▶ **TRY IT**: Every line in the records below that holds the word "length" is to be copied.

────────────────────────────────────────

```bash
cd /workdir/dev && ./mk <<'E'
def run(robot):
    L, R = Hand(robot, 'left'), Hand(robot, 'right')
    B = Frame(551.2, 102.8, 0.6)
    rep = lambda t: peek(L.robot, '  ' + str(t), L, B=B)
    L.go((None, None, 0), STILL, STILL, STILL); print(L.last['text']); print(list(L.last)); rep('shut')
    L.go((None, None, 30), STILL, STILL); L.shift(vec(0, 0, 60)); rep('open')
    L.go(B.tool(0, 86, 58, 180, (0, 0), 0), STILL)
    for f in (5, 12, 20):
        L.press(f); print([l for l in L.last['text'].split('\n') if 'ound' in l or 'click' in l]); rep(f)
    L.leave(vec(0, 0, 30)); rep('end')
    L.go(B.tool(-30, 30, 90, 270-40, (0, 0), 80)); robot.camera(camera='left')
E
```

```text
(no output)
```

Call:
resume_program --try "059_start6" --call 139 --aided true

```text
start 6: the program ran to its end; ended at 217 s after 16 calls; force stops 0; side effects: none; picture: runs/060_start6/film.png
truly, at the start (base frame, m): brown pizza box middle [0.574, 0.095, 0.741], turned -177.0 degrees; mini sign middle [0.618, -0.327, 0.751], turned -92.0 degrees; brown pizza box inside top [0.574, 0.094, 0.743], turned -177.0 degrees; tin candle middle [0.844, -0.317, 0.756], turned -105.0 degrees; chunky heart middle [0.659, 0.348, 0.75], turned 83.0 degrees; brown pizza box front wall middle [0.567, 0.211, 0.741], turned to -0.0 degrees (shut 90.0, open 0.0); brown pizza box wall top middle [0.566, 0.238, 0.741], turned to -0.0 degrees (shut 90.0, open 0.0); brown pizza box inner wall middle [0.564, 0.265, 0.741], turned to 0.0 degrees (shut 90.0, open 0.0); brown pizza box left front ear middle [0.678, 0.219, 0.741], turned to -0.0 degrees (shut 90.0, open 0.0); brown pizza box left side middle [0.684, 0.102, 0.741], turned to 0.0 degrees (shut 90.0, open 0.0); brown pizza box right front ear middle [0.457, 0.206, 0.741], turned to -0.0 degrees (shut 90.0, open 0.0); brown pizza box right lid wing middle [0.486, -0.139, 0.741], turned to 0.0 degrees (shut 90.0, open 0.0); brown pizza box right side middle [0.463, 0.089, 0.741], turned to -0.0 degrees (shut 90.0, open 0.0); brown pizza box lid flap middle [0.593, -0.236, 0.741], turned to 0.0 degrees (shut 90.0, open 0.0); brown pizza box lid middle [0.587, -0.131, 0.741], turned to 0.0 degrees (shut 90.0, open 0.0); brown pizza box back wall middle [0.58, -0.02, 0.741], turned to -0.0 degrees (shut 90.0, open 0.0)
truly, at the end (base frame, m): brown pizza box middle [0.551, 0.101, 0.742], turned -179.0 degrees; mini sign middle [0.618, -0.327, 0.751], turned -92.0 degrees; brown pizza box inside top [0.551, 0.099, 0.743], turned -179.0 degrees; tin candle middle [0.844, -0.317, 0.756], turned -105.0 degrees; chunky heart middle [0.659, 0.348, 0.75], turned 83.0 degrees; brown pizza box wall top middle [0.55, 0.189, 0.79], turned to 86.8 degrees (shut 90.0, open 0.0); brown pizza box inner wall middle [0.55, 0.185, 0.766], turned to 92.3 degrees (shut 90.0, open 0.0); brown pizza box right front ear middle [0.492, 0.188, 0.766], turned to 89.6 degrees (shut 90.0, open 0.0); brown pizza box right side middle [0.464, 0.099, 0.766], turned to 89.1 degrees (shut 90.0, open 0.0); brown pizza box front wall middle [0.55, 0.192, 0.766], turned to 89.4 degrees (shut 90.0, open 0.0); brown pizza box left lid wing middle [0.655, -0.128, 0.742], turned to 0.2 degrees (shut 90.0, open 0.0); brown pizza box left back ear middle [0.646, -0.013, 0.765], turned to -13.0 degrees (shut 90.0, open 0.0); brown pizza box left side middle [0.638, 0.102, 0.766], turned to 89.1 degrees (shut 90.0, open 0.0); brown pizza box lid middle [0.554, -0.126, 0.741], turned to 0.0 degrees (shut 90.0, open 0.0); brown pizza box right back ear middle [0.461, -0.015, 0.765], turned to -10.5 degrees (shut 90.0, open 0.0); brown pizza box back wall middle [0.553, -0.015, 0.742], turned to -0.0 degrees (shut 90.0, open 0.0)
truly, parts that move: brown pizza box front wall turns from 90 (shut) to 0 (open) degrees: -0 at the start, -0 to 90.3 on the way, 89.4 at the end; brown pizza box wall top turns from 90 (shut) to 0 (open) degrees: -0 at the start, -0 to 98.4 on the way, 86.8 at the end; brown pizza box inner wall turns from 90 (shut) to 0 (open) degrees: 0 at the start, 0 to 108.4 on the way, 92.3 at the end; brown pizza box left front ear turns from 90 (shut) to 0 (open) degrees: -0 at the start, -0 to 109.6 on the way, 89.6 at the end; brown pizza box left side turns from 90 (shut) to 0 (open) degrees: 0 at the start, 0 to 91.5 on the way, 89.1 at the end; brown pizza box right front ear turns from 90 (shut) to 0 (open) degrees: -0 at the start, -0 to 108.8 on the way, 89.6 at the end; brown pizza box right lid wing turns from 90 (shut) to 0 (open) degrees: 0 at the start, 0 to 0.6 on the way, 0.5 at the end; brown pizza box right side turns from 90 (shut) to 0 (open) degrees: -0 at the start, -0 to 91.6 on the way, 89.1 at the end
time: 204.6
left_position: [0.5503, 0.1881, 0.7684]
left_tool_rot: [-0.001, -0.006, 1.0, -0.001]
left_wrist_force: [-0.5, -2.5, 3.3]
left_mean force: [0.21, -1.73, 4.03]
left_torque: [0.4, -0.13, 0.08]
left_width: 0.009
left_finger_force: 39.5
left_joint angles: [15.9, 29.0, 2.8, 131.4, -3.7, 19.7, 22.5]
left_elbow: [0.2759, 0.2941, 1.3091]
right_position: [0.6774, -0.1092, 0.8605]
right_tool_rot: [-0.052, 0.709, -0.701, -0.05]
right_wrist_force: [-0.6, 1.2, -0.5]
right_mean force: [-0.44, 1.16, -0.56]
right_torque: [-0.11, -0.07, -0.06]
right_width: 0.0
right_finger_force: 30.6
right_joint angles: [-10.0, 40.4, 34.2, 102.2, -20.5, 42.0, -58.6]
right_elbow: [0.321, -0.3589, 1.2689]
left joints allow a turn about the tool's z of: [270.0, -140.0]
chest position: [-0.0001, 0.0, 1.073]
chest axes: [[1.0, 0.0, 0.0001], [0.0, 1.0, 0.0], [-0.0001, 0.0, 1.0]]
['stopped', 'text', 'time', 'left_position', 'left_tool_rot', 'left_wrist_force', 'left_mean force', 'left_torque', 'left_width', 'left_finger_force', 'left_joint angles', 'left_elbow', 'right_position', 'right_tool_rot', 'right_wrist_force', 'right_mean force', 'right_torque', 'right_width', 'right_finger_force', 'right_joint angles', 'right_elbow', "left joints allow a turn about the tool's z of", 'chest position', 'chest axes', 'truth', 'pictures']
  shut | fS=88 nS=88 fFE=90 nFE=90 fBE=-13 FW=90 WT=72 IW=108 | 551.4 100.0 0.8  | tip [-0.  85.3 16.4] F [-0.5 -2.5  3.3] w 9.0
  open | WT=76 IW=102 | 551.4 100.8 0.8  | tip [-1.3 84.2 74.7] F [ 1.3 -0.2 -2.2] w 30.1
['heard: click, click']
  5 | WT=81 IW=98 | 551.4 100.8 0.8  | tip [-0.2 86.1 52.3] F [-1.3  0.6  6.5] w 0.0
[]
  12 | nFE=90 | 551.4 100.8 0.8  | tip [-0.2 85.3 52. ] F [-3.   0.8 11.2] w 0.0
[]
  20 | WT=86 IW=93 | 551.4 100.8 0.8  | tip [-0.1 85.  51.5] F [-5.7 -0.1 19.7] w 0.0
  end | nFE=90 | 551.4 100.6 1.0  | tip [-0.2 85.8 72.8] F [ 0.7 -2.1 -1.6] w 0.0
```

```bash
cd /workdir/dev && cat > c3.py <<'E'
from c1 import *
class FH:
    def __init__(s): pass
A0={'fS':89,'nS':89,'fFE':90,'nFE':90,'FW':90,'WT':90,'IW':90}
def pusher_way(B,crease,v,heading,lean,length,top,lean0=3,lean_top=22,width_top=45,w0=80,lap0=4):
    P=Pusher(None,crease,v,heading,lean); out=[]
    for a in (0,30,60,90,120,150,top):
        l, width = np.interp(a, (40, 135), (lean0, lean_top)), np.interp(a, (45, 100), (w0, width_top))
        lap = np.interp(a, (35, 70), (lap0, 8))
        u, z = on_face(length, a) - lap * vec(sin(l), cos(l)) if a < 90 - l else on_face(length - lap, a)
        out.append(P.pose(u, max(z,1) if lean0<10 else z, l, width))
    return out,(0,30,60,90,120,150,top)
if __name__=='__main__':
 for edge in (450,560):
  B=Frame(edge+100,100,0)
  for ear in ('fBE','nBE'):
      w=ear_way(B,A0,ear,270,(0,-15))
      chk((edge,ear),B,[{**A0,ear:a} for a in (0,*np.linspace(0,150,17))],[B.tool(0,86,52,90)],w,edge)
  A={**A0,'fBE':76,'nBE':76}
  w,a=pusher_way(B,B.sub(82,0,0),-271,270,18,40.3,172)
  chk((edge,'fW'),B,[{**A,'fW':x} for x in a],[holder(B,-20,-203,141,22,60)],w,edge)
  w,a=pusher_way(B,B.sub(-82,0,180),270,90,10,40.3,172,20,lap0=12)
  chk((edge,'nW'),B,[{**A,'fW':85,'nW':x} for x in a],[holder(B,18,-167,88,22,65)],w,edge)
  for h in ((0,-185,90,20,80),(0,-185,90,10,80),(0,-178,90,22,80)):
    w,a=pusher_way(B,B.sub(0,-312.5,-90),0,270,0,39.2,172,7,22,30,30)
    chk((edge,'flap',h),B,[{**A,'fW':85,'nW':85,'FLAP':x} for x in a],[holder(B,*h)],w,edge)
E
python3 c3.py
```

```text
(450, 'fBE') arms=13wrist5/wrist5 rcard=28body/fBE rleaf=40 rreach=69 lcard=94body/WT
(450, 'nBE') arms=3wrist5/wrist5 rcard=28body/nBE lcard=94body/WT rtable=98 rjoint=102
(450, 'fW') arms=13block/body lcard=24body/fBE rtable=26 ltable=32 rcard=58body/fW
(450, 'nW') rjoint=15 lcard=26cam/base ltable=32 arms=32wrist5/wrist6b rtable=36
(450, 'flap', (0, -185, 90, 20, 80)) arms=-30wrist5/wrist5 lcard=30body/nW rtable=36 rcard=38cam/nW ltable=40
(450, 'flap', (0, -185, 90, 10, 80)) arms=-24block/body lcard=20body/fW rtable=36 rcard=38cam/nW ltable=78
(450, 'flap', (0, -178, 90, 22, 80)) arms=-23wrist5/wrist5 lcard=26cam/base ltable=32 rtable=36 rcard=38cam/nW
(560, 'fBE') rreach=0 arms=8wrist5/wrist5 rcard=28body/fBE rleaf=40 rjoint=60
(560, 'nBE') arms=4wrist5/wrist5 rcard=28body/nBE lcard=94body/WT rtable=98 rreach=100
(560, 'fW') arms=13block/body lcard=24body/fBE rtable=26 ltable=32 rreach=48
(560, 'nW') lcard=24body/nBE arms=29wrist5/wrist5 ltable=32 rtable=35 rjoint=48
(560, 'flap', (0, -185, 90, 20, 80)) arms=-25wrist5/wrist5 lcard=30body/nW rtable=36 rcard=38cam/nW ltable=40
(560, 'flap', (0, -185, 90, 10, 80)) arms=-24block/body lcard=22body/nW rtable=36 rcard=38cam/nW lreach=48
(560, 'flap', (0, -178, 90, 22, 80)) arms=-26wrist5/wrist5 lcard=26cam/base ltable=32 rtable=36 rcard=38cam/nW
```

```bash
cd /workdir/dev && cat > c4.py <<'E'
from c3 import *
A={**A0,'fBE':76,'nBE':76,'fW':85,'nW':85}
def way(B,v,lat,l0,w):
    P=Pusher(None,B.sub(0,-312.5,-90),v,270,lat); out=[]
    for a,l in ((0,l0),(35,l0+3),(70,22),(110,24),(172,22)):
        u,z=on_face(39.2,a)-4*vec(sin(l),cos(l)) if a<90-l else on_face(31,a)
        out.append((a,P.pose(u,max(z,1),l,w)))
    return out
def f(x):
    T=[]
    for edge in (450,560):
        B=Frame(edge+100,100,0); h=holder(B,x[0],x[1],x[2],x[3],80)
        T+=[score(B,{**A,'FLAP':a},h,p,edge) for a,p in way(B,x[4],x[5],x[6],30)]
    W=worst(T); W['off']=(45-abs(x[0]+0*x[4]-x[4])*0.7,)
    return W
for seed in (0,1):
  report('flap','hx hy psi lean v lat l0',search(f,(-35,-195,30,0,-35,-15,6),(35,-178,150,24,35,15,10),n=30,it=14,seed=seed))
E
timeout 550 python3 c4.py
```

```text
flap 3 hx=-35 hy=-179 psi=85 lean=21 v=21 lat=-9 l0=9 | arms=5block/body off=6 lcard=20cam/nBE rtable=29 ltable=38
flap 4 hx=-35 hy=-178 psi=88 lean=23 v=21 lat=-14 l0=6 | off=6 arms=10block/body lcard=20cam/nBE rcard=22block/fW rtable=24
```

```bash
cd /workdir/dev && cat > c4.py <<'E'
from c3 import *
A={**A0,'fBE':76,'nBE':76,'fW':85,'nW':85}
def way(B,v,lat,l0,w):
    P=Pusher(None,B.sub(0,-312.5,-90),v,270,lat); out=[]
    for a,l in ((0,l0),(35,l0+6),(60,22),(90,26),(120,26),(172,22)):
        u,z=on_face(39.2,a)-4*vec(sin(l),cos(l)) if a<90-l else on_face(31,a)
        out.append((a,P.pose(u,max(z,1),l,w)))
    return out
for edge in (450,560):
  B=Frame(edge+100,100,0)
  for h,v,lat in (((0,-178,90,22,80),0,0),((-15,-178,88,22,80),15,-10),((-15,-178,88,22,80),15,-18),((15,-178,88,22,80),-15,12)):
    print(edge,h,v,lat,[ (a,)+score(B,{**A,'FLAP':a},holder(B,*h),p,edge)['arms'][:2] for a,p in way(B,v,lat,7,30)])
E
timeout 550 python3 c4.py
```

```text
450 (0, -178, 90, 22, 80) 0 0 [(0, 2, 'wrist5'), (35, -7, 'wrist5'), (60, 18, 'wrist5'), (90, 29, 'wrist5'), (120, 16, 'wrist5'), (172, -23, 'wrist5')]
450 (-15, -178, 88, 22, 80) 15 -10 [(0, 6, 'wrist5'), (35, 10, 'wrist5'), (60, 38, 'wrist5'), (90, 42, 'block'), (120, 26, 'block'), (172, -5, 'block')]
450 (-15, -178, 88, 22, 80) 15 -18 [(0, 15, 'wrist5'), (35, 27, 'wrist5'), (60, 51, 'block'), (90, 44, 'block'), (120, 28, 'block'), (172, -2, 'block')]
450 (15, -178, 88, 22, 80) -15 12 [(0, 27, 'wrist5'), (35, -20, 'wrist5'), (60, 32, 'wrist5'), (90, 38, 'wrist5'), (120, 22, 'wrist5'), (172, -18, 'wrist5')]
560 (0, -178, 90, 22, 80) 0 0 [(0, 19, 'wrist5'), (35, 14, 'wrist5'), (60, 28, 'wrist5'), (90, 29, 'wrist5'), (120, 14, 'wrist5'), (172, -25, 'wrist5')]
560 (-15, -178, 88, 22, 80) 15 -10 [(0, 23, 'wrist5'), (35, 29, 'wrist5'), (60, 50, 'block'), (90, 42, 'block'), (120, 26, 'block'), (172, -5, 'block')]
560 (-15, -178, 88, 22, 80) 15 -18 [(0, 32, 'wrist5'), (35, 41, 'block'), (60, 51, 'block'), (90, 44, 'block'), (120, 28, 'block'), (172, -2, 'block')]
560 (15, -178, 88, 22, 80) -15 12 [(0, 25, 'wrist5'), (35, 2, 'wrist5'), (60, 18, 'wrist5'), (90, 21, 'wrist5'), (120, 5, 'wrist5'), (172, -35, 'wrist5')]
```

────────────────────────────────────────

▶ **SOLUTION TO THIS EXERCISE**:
def pusher_way(B,crease,v,heading,lean,length,top,lean0=3,lean_top=22,width_top=45,w0=80,lap0=4):
        u, z = on_face(length, a) - lap * vec(sin(l), cos(l)) if a < 90 - l else on_face(length - lap, a)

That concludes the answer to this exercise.